Even when we reach out and give, we need the return of being noticed and praised, so our hearts are really motivated by the praise we will be getting, not by the pure joy of opening to the needs of another. We are locked in a prison of our own self-interest, and we are blind to the fact that our real growth and happiness would be better served by the very actions we resist performing.

The only way to break out of this prison is to reach out and give.

Each Christmas I rent a Santa Claus outfit and go out on the streets, just to teach myself this lesson anew. In that Santa suit, there can be no subtle playing for self-congratulation or benefit. No one knows who I am. I am simply Santa, the man who gives.

I go into nursing homes, grade schools, hospitals. I stop and talk to kids in parking lots and bring presents to people who need them. Parents pass me notes and make requests, some wanting me to reassure their children of the reality of Santa, others just wanting me to pay attention to their child.

One time a Jewish family took me aside and asked me to speak to their little boy. He was the only Jew in his kindergarten class. He though Santa wouldn’t care about him because he was Jewish, so he was afraid to come forward when Santa came into his room. I sat with him and his parents and we talked about Hanukkah and giving, and in the end he gave me a hug and said he wouldn’t be afraid anymore. It may have been strange theology, but it was good humanity.

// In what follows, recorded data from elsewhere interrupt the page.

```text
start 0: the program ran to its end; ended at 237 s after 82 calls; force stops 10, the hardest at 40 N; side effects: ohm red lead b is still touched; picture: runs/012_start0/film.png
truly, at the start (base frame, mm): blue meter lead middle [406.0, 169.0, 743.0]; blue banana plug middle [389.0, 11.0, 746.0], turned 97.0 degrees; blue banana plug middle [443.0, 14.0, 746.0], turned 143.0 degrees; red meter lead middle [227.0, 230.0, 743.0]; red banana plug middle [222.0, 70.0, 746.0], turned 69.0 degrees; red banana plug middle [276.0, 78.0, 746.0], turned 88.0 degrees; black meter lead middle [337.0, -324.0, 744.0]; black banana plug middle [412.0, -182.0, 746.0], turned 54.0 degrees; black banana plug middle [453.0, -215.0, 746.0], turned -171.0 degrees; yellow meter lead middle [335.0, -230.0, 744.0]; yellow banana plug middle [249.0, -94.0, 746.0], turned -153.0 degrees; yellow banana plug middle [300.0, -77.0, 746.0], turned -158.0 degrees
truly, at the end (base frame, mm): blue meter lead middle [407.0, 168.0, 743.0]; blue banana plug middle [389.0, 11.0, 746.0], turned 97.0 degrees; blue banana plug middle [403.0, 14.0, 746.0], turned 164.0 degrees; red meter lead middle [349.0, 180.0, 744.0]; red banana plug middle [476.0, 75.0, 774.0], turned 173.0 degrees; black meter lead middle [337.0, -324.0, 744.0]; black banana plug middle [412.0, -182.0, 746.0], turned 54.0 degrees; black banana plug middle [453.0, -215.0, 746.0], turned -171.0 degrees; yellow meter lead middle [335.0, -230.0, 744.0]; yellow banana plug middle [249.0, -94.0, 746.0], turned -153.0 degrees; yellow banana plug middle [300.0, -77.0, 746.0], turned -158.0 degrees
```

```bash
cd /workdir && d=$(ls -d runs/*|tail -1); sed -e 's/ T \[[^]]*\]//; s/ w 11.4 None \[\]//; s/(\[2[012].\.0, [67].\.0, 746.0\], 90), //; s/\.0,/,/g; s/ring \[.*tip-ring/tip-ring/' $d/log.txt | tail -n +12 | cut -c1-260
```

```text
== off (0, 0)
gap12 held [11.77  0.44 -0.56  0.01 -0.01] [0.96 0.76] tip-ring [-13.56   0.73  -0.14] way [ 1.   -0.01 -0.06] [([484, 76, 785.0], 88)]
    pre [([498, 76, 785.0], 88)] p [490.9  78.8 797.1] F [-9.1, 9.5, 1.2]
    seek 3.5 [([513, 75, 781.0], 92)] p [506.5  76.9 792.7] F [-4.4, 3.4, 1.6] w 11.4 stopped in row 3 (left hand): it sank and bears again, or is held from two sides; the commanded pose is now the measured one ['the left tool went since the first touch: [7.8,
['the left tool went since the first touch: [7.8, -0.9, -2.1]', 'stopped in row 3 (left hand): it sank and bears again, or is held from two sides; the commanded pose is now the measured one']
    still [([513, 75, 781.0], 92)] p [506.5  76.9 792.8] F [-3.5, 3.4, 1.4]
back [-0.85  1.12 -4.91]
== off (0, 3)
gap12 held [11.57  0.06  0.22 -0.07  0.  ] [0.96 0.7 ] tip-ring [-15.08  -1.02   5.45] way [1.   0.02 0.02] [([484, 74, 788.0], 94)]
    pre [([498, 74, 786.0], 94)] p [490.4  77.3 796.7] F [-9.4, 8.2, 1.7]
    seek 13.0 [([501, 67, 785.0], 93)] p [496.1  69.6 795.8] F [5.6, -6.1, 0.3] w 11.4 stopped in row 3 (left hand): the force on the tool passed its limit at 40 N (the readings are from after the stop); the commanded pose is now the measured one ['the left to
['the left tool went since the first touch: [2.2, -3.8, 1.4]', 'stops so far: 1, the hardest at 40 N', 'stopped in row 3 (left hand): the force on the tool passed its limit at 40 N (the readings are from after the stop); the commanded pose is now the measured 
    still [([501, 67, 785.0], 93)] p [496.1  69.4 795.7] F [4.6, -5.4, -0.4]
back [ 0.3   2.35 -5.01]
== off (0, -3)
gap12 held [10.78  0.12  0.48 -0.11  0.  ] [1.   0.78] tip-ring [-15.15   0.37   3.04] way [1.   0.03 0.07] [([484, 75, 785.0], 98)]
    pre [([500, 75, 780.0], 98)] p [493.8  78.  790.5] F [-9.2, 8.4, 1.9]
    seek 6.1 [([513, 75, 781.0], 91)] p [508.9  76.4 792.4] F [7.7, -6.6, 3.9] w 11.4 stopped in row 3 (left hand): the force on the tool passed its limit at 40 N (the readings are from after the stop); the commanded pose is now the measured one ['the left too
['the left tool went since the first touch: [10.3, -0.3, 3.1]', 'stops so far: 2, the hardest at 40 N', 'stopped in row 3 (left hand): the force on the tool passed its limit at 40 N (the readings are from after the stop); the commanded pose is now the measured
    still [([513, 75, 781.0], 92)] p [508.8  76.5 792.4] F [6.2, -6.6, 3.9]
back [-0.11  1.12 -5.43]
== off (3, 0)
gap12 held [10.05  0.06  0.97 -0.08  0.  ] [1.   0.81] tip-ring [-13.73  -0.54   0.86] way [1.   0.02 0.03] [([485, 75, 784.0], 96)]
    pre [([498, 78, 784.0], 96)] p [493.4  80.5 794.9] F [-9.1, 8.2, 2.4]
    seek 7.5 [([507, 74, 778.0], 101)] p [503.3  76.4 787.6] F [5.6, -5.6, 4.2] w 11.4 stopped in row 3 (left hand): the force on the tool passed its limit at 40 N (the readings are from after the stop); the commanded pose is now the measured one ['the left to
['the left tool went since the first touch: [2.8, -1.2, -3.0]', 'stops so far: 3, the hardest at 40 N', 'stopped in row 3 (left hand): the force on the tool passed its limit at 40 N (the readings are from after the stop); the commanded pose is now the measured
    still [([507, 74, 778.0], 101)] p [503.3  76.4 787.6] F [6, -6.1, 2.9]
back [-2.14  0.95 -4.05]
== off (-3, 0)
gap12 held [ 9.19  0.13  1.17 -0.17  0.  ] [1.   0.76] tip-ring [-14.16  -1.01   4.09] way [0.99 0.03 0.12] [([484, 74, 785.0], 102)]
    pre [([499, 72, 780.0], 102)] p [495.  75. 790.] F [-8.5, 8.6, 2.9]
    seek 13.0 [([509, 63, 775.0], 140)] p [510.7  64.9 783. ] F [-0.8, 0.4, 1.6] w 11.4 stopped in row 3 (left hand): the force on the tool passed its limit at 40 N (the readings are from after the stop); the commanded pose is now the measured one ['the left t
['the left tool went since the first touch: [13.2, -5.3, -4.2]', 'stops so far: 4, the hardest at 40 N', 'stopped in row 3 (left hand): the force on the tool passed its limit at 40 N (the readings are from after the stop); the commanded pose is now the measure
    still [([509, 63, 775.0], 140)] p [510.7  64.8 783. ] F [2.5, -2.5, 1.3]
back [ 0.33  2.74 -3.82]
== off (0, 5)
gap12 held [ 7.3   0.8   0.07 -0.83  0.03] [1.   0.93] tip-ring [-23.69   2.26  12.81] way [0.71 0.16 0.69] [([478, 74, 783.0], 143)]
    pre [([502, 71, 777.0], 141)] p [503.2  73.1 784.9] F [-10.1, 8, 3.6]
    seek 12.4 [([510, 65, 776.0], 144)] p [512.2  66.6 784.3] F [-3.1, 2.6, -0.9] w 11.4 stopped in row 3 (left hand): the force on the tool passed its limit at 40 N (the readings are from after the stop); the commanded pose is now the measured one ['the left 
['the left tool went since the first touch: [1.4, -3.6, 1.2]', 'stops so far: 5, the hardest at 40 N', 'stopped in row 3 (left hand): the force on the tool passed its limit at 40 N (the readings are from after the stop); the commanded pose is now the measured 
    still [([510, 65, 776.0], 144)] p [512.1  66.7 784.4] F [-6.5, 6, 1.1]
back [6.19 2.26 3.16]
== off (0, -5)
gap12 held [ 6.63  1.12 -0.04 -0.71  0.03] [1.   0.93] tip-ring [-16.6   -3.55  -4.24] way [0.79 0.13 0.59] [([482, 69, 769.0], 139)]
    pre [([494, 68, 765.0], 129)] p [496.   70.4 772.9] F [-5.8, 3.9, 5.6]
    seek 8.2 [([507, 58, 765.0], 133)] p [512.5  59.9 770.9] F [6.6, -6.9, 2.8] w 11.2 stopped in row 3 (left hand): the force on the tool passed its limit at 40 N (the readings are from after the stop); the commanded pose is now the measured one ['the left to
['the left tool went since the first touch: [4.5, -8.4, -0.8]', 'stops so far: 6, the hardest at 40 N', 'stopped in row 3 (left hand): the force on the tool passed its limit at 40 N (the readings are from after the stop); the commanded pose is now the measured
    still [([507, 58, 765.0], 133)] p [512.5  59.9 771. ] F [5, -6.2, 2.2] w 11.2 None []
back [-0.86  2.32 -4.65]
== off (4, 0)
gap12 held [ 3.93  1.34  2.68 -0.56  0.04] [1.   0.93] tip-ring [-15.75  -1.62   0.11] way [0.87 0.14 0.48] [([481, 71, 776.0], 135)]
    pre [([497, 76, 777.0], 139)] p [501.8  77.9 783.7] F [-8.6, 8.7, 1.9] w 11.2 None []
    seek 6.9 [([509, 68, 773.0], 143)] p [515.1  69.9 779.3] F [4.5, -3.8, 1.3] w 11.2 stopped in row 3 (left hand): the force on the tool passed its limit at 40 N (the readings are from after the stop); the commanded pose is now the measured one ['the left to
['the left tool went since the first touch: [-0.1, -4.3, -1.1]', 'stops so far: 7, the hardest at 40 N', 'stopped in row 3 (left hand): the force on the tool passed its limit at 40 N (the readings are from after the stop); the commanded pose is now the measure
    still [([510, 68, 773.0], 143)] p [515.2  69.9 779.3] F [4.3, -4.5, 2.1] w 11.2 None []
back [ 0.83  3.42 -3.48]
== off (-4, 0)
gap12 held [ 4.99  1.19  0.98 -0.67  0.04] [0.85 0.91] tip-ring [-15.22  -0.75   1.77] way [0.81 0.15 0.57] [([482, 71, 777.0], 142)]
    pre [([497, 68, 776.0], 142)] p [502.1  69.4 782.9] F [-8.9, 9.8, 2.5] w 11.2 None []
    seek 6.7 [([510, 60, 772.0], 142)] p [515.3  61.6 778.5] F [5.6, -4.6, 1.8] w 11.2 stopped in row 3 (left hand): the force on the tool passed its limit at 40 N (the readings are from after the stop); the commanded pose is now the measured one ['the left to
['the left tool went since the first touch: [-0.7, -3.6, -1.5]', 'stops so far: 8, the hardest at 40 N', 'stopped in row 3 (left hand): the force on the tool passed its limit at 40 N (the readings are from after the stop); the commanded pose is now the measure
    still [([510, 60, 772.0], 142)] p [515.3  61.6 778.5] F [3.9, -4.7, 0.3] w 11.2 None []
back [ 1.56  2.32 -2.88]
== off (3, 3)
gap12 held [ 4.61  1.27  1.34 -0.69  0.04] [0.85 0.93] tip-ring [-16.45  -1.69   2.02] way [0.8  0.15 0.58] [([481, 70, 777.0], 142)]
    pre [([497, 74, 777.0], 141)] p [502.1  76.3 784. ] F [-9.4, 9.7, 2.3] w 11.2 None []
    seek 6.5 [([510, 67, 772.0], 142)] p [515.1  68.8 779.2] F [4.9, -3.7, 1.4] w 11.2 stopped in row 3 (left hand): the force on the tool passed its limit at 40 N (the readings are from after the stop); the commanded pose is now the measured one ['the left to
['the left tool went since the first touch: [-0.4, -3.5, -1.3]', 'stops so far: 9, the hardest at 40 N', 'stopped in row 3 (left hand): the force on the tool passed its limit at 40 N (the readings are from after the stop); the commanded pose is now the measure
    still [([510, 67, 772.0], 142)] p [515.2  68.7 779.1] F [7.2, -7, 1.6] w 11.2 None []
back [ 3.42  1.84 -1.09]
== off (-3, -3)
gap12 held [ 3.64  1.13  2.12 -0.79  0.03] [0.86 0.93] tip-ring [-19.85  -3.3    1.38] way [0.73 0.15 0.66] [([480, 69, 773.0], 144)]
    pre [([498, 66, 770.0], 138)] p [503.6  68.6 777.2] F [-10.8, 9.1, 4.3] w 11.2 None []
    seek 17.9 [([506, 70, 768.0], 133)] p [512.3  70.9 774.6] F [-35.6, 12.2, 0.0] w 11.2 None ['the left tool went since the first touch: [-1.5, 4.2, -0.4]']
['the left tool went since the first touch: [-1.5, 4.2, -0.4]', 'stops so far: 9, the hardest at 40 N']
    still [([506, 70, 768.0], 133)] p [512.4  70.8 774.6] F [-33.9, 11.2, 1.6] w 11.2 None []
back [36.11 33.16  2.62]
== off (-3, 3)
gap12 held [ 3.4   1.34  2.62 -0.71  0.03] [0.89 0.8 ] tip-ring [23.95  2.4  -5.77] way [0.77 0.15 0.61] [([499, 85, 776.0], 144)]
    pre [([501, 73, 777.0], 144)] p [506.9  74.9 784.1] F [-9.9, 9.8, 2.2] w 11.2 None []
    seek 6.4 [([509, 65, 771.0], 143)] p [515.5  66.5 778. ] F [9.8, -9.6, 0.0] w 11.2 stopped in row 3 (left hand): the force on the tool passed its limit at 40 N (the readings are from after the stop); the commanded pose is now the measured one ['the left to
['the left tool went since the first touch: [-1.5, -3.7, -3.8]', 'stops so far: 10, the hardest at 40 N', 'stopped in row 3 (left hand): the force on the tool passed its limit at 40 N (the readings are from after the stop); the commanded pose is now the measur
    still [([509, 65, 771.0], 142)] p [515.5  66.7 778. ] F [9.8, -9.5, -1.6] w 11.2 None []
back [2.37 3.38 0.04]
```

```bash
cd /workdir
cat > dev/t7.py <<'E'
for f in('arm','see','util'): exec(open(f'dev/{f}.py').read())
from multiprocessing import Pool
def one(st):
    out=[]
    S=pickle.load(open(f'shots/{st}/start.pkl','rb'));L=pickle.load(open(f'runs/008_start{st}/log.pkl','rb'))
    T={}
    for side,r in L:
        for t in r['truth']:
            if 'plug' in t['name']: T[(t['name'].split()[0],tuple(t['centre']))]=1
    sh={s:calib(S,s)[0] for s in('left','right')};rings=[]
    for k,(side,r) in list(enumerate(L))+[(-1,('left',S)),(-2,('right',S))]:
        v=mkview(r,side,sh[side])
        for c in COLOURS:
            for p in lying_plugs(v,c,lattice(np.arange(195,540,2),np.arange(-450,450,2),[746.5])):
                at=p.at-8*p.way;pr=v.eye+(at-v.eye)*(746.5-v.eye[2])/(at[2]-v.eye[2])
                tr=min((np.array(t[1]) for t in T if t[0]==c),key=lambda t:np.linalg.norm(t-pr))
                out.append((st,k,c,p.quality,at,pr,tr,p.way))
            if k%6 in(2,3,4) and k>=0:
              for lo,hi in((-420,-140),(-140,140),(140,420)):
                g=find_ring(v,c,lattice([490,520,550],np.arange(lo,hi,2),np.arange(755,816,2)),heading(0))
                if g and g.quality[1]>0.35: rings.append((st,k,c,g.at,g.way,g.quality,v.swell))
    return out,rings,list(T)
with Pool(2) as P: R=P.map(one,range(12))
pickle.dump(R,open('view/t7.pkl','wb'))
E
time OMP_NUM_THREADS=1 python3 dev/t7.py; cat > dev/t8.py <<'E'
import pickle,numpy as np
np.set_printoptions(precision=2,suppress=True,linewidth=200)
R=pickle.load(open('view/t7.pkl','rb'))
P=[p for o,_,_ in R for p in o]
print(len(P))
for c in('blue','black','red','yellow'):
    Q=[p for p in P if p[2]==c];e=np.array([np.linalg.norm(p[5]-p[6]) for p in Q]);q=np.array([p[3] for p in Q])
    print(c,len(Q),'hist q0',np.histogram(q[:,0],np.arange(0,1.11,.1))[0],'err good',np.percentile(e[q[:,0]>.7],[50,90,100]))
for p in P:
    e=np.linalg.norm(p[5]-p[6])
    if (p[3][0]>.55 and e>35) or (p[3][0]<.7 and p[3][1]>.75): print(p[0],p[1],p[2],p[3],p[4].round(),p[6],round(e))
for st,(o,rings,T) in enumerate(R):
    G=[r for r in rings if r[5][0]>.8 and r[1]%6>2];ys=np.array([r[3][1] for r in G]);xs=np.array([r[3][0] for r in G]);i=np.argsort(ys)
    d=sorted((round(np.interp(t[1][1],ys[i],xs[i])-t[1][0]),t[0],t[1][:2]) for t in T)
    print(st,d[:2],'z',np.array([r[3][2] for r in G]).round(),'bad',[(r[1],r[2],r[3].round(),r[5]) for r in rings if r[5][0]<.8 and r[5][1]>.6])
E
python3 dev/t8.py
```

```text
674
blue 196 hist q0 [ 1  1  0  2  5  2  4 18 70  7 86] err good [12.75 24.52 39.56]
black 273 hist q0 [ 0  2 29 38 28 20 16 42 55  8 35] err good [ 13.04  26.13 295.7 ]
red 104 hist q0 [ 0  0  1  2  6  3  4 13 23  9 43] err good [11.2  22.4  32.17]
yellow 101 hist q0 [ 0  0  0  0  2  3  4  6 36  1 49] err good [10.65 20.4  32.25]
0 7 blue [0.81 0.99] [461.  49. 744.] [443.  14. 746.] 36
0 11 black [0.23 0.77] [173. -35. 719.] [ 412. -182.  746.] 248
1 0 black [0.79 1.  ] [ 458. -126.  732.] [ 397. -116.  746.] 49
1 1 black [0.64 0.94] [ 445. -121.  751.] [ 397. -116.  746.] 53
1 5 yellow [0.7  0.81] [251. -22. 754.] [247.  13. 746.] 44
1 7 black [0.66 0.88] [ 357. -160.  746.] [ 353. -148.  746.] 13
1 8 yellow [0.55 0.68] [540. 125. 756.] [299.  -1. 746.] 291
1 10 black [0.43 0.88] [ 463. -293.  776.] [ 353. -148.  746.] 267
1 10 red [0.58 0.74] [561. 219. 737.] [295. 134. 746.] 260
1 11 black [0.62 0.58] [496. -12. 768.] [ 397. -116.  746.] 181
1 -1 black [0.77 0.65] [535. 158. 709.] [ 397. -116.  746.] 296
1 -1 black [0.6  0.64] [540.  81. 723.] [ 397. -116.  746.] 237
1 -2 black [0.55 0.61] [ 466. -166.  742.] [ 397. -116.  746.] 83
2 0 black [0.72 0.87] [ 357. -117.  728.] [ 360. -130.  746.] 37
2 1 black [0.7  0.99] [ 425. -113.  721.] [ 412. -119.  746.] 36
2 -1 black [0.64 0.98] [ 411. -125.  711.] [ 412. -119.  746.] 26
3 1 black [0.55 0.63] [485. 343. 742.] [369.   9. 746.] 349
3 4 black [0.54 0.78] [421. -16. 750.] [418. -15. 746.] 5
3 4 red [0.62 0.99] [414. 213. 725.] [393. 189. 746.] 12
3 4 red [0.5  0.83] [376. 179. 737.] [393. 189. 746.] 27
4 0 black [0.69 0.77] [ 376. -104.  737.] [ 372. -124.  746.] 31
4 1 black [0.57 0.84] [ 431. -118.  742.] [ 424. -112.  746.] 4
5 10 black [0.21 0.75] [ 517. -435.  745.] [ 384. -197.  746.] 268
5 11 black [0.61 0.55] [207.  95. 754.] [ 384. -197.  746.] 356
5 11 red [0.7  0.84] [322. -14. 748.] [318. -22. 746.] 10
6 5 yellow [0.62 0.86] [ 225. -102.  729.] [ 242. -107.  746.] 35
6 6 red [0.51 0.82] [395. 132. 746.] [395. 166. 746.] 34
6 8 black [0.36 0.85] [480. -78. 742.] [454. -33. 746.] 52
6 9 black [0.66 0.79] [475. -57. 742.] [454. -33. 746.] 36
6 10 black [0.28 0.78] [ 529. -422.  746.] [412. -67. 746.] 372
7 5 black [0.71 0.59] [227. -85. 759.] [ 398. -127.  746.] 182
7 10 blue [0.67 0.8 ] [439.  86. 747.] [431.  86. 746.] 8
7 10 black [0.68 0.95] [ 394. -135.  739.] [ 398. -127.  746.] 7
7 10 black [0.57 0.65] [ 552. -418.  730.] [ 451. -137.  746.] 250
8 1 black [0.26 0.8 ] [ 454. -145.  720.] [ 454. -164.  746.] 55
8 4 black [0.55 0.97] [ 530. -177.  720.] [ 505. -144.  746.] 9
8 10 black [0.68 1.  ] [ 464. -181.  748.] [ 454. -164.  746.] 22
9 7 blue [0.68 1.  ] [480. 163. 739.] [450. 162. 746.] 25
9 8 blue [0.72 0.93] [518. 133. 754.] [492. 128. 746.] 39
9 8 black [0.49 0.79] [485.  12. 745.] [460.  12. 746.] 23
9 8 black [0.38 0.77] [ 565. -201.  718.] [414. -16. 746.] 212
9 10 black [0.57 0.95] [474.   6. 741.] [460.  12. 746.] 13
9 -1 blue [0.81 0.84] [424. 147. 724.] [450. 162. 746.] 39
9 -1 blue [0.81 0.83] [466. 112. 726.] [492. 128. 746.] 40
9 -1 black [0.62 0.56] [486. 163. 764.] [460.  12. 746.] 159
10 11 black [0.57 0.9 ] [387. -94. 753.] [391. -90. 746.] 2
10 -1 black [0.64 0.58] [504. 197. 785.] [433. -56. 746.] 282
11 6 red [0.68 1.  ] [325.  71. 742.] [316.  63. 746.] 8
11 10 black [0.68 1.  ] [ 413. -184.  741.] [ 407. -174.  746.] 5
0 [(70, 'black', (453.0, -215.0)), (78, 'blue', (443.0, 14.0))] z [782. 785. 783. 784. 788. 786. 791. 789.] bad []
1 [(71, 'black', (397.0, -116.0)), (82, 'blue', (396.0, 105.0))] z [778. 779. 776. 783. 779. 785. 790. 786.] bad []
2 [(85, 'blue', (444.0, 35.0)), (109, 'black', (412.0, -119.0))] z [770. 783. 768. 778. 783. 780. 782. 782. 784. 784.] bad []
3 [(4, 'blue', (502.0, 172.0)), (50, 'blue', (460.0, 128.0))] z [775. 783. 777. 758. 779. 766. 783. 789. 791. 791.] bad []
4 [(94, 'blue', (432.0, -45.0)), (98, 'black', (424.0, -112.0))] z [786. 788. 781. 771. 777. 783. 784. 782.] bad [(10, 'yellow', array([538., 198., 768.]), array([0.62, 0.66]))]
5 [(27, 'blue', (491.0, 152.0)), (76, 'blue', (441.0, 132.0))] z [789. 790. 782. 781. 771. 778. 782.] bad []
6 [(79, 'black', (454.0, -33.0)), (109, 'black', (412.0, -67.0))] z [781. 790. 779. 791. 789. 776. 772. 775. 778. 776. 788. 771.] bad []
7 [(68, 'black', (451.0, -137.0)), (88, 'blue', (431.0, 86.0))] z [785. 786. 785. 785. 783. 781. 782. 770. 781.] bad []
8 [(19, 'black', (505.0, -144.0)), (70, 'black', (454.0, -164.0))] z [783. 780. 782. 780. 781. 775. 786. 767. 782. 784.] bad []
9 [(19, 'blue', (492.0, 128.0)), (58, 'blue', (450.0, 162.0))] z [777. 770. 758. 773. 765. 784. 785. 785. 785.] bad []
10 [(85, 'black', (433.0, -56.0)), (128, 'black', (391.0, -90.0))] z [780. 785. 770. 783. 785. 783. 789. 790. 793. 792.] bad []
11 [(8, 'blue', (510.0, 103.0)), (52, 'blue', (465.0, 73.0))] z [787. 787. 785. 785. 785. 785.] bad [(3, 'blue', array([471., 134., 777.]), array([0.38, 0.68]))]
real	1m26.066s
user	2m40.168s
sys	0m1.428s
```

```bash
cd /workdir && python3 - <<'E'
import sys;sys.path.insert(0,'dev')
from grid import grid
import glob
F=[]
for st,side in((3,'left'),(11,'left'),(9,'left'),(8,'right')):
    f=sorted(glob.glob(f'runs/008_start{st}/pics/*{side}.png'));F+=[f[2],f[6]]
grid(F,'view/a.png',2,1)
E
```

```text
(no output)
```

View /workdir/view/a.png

Being Santa costs me money, time, and no small amount of grief – one time two young kids ran a stop sign and banged their car into mine, and I couldn’t bring myself to turn them in, because how can Santa press charges on Christmas Eve? But despite every inconvenience that it involves, I would not give up playing Santa for anything. I receive too much in return.

People who are focused on getting can never understand this. They might think that what I do is praiseworthy. They might even say, “That must make you feel good.” What they don’t understand is that it is beyond feeling good; it is creating good. It is bringing good into the world where before there was nothing.

Giving is a generative act. When you give of yourself, something new comes into being. Two people, who moments before were trapped in separate worlds of private cares, suddenly meet each other over a simple act of sharing; warmth, even joy, is created. The world expands, a bit of goodness is brought forth, and a small miracle occurs.

You must never underestimate this miracle. Too many good people think they have to become Mother Teresa or Albert Schweitzer, or even Santa Claus, and perform great acts if they are to be givers. They don’t see the simple openings of the heart that can be practiced anywhere with almost anyone.

Try it for yourself. Do it simply if you like. Say hello to somebody everybody ignores. Go to a neighbor’s house and offer to cut the lawn. Stop and help someone with a flat tire.

Or stretch yourself a bit. Buy a bouquet of flowers and take it to a nursing home. Take ten dollars out of your pocket and give it to someone on the street. Do it with a smile and a lilt in your step. No pity, no hushed tones of holy generosity. Just give it, smile, and walk away.

Little by little, you will start to understand the miracle. You will start to see into the unprotected human heart, to see the honest smiles of human happiness, and you will be able to see humanity in places you never noticed it before. Slowly, instinctively, you will start to feel what is common among us, not what separates and differentiates us.

Before long you will discover that we have the power to create joy and happiness by our simplest acts of caring and compassion. You will see that we have the power to unlock the goodness in other people’s hearts by sharing the goodness in ours.

And, most important, you will find the other givers. No matter where you live or travel, whether you speak their language or know their names, you will know them and become one with them, because you will recognize each other. You will see them in their small acts, because you will recognize those acts, and they will see you in yours. And you will know each other and embrace each other. You will become part of the community of humanity that trusts and shares and dares to reveal the softness of its heart.

Once you become a giver, you will never be alone.